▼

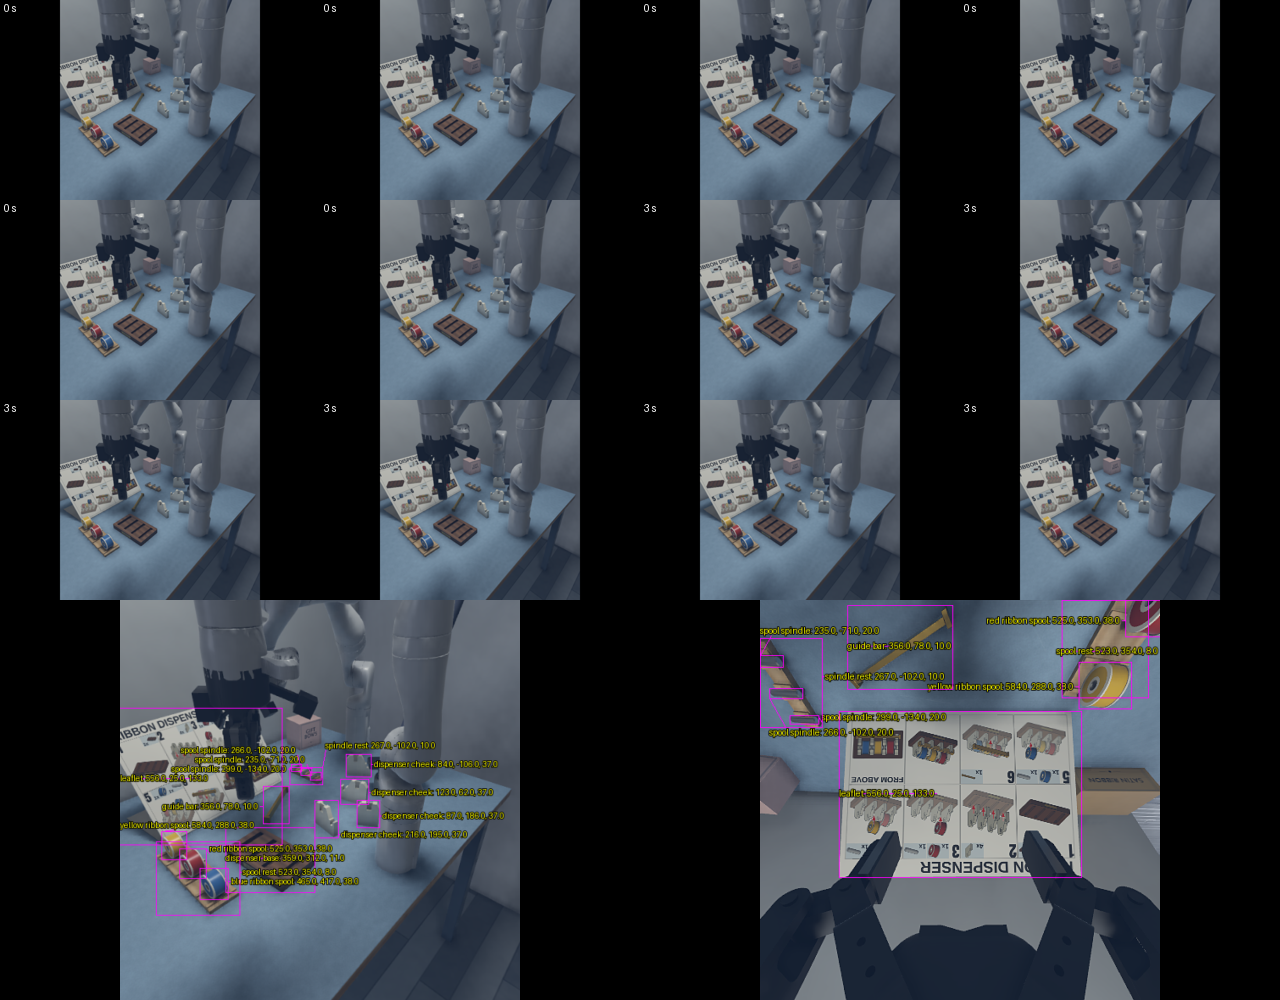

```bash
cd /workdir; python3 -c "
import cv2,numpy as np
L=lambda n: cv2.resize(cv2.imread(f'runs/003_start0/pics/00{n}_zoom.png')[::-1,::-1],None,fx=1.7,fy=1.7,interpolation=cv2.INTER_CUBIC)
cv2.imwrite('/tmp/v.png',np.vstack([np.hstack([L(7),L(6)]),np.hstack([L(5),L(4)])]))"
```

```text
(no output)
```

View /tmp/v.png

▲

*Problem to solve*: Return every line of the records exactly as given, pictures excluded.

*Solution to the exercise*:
```bash
cd /workdir; python3 -c "
import cv2,numpy as np
L=lambda n: cv2.resize(cv2.imread(f'runs/003_start0/pics/00{n}_zoom.png')[::-1,::-1],None,fx=1.7,fy=1.7,interpolation=cv2.INTER_CUBIC)
cv2.imwrite('/tmp/v.png',np.vstack([np.hstack([L(7),L(6)]),np.hstack([L(5),L(4)])]))"
```

```text
(no output)
```

View /tmp/v.png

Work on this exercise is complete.